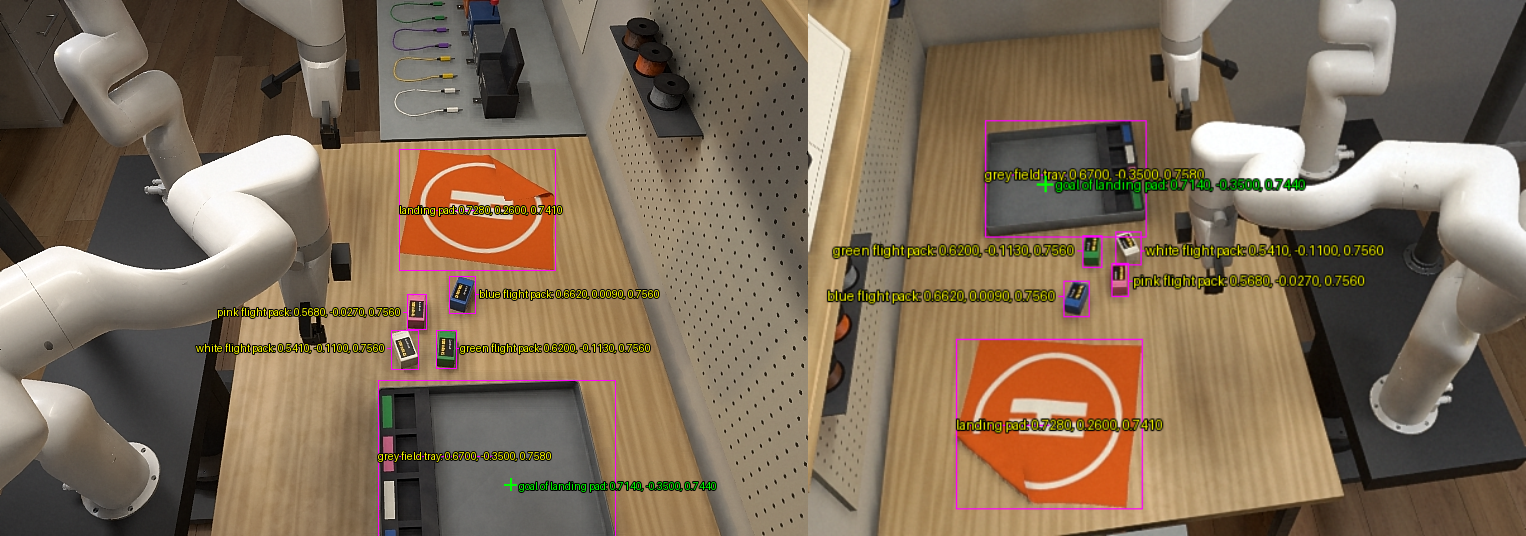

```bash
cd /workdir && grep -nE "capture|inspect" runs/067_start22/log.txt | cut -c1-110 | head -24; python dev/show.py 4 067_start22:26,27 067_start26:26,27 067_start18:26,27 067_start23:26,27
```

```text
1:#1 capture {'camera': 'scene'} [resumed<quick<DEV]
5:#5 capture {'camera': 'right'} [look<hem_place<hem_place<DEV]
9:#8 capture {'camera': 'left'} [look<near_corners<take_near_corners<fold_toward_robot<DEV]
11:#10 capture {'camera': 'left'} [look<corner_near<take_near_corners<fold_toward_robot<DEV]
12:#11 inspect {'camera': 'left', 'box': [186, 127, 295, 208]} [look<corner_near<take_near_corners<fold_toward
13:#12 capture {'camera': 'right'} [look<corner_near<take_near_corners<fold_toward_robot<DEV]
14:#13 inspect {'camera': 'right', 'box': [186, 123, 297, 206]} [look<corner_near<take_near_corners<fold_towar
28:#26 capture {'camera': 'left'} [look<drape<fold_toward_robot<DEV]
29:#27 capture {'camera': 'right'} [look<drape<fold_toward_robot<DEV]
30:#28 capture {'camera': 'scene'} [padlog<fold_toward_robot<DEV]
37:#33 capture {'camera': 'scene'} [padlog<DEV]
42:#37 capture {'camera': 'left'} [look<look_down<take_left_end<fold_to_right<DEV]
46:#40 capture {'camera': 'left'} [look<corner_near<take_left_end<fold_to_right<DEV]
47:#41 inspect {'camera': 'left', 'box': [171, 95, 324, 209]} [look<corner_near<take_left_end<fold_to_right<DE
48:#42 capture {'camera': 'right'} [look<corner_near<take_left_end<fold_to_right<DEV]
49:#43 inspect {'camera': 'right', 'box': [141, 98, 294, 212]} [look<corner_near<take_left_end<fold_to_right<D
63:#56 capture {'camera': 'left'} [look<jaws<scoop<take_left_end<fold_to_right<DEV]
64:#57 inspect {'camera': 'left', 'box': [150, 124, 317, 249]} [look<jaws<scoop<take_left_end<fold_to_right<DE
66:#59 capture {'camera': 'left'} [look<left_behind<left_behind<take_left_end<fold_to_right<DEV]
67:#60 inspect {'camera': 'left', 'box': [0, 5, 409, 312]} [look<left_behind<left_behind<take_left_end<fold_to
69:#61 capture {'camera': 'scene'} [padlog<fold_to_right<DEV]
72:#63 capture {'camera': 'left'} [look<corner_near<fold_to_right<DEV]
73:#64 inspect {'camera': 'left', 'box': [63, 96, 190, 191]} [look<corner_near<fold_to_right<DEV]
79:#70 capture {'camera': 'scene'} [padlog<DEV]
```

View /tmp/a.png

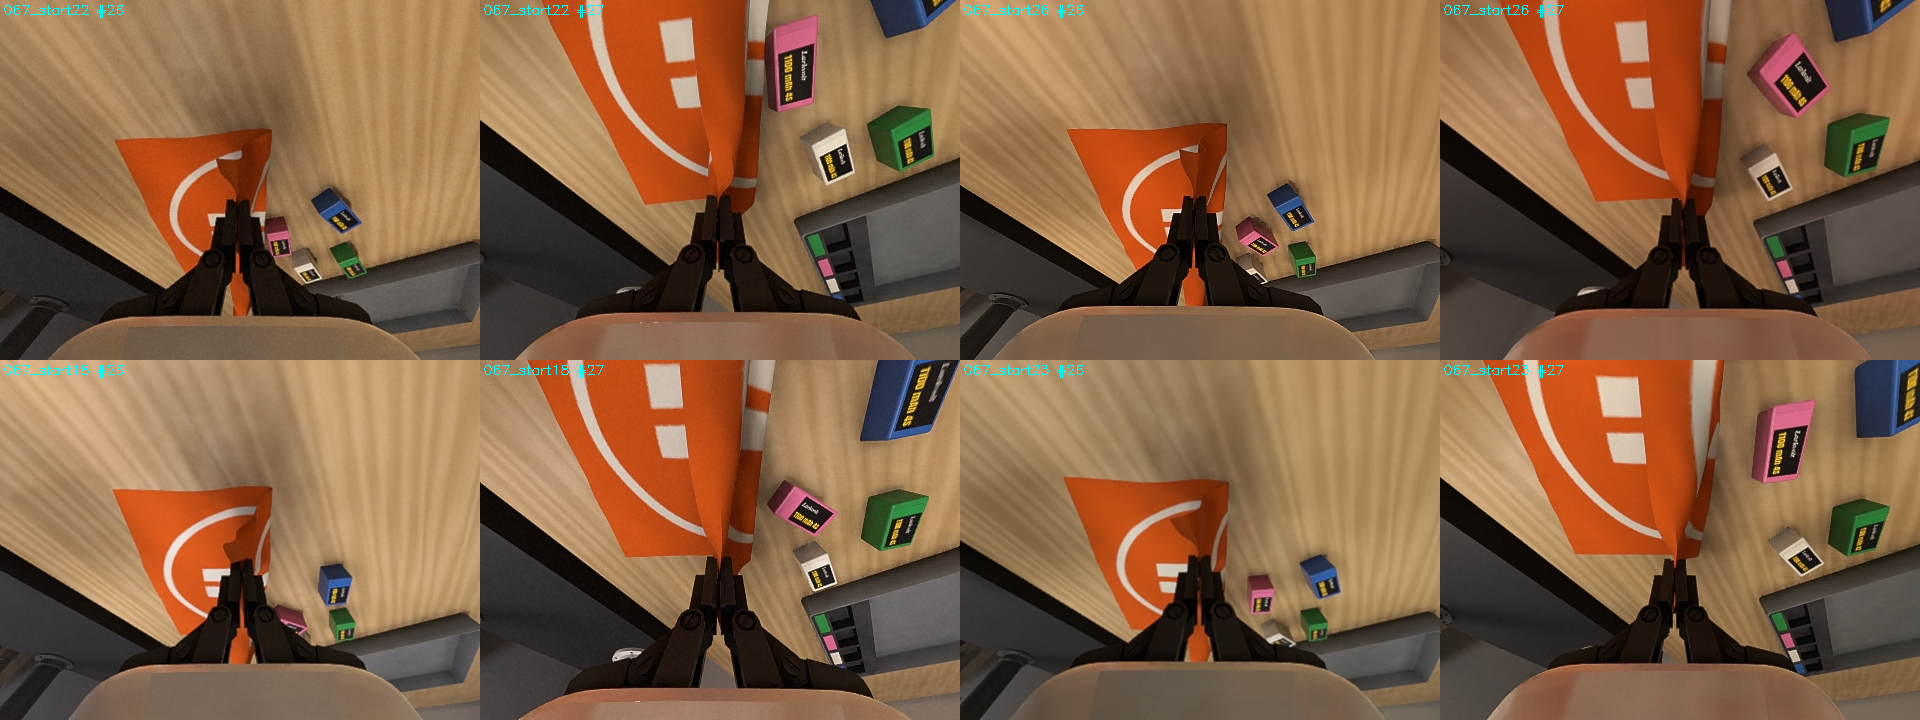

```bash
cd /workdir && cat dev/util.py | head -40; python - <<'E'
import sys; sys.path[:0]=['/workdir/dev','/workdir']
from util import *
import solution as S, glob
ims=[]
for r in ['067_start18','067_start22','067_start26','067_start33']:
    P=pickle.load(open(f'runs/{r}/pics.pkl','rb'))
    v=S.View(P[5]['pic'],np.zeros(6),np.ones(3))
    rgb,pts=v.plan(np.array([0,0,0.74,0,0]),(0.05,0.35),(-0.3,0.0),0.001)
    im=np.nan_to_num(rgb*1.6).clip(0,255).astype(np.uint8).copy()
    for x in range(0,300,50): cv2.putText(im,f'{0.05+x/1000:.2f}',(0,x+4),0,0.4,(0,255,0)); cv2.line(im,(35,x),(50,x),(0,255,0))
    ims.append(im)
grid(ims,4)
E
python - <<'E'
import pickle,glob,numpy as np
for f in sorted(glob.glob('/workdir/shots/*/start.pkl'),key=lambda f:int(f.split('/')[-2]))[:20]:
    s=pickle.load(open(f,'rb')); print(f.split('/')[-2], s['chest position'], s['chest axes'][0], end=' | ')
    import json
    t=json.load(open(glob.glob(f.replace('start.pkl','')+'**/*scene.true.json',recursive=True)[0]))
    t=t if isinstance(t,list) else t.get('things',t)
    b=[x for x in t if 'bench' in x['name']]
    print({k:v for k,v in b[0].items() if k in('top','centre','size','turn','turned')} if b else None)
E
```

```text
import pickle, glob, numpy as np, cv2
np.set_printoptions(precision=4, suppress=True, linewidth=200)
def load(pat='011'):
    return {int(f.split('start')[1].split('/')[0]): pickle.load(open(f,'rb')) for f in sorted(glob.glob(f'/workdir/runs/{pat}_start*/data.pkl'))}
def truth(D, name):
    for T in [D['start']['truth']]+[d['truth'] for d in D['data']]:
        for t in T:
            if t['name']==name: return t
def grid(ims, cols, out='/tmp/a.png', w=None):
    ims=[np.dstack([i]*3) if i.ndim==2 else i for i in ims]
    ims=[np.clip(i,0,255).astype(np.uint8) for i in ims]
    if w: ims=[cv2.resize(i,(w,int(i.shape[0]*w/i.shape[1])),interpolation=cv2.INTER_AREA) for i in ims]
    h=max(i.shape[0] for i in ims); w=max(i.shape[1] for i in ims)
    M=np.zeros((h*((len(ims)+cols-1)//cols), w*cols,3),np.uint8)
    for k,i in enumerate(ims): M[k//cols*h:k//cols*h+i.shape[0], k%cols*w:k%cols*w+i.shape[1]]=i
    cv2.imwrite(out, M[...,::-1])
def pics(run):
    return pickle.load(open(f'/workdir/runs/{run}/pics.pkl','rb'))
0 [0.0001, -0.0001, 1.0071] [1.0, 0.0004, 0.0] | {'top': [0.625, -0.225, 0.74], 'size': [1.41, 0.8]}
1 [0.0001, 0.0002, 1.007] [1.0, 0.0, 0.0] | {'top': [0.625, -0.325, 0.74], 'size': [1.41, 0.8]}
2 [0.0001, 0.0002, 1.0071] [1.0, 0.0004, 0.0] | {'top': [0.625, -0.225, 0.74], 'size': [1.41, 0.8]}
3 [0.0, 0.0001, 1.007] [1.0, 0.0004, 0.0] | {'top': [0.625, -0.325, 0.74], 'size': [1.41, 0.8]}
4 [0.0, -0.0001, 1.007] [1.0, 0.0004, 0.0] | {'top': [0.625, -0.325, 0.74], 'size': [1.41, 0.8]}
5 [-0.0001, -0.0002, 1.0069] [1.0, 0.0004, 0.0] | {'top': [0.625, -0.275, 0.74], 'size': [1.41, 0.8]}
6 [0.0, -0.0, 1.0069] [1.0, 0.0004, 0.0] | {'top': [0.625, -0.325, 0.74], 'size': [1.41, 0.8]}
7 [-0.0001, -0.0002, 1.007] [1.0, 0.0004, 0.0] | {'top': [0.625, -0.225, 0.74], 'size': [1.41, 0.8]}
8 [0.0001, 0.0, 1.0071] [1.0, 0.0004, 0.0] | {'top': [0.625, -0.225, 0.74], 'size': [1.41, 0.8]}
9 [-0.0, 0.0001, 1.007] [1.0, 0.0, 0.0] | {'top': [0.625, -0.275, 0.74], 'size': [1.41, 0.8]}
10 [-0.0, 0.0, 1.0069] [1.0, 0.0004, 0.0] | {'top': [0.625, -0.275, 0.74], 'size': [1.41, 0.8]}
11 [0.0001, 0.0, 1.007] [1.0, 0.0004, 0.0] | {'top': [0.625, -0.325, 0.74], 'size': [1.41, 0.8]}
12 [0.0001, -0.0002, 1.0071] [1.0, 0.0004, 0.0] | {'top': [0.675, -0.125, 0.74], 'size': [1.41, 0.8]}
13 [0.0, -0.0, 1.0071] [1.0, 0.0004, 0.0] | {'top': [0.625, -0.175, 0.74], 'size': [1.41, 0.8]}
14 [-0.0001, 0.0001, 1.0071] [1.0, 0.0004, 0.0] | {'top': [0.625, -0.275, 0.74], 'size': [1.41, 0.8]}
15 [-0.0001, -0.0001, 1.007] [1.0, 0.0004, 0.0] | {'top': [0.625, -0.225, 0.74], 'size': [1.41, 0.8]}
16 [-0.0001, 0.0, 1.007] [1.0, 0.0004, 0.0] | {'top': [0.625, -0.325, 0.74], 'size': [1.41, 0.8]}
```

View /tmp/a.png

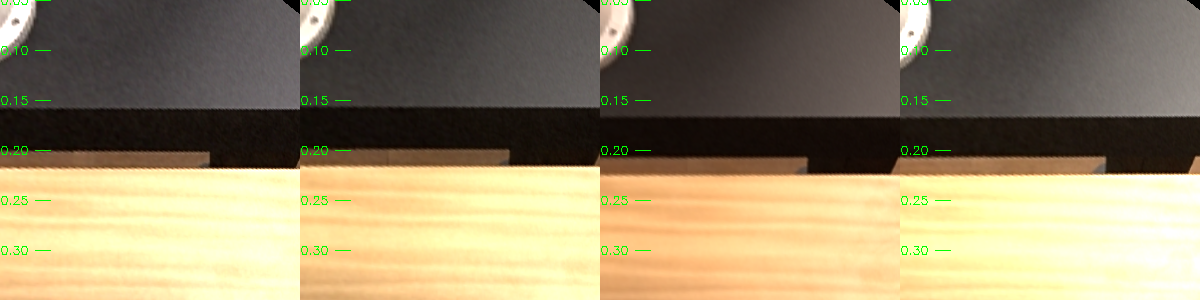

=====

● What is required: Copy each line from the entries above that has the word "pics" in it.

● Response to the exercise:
    P=pickle.load(open(f'runs/{r}/pics.pkl','rb'))
def pics(run):
    return pickle.load(open(f'/workdir/runs/{run}/pics.pkl','rb'))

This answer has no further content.